Remember, just as fussy overly patterned interiors are a turn-off for buyers, your garden can have the same effect. Keep it simple and striking.
If you have more space, Barnett recommends herbaceous perennials to create impact through spring and summer: “Consider Echinacea, Helenium, Aquilegia or Valeriana mixed with Sanguisorba and Euphorbia species in a limited palette of colours.”
Peeling paint, draughty gaps or plastic-looking PVC are not what buyers are looking for when you greet them. A wooden door, with polished ironmongery, that suits the setting, is perhaps the biggest change you can make to the front of your home.

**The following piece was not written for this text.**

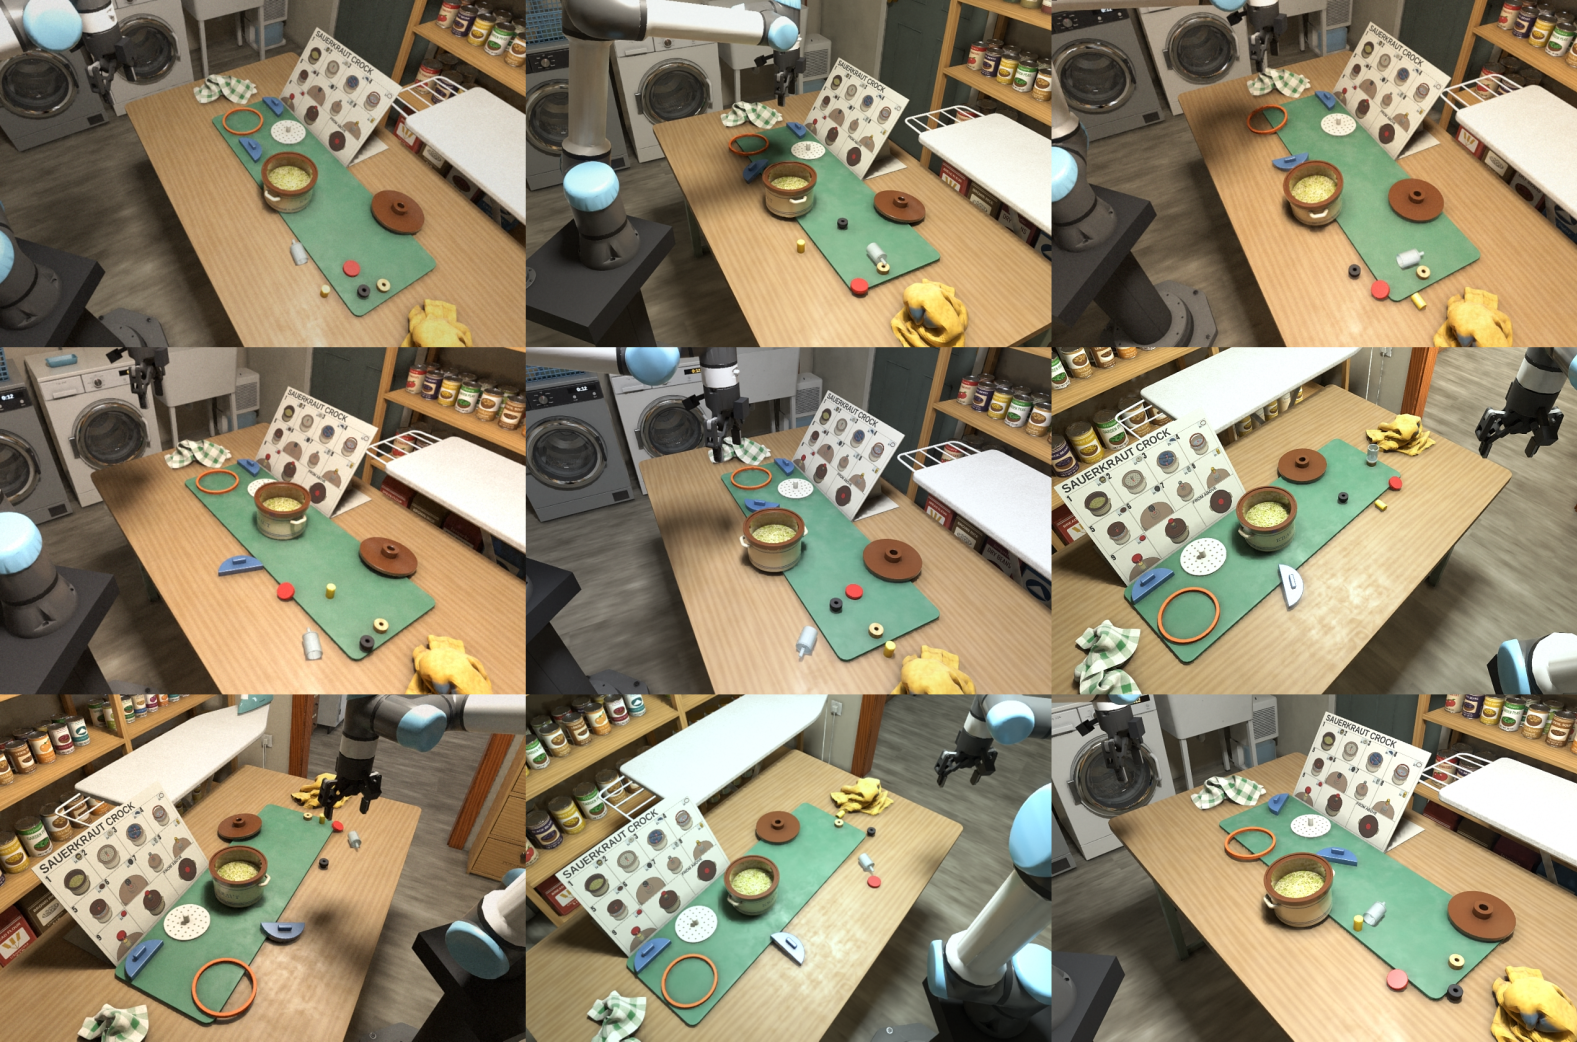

Adding a stately shade can make a simple cottage-style door look more sophisticated, while a casual, bright hue can make a formal façade friendlier and more imaginative. “Traditional colours such as black, red and blue create a smart entrance, and look especially effective in high-shine gloss,” says Mylands.
“Our current best-sellers are Bay Tree in a satin finish, which is a pale lichen green and looks great against white, cream and natural masonry, and Pillar Box Red, which makes a bold statement,” says Mark Bannister of Sandtex Exterior Paints (www.sandtex.co.uk).
But if you want your house to look the height of “now” after the sage greens and pigeon greys that have dominated for the last couple of years, Mylands suggests the robust Burlington Arcade – an almost turquoise blue shade tempered with grey that he tips to be the next big colour.
As for door furniture, while the trend for minimal ironmongery is till strong – think a large ring knocker above a central round door knob – the dominance of chrome finishes is waning as antique brass, satin nickel and faded gold make a comeback. It’s about looking subtly sophisticated, and they require less polishing.
Path to perfection
Don’t neglect your path and wall or fence – most people will give your home a cursory glance as they drive past or look at the first image online. What does a broken or missing gate, crumbling wall or concrete path say about your home? And will it really entice people in? Repair any damage and improve what you can.
Block brick paving along a path looks smart and low-maintenance, while tiles add a chic look to contemporary home and will enhance the period character of older properties – something buyers love. London Mosaic (www.londonmosaic.com) sells traditional Victorian, Edwardian and Georgian designs on large sheets, which makes them easy to install.
If you like the traditional look but hanker after something more contemporary, Sarah McClement of Original Style (www.originalstyle.com) recommends choosing a monochrome scheme. “While our traditional tiles (browns, reds, greens) are consistently popular, we have noticed a real shift towards more simple black and white patterns, and also those with grey, over the last couple of years. Feedback from our customers suggested that homeowners love the period style but prefer a more understated look than some of the very traditional styles.”
Accordingly, the company has created a new range, including three new greys, of more simplistic and contemporary patterns, which launched at the beginning of the year.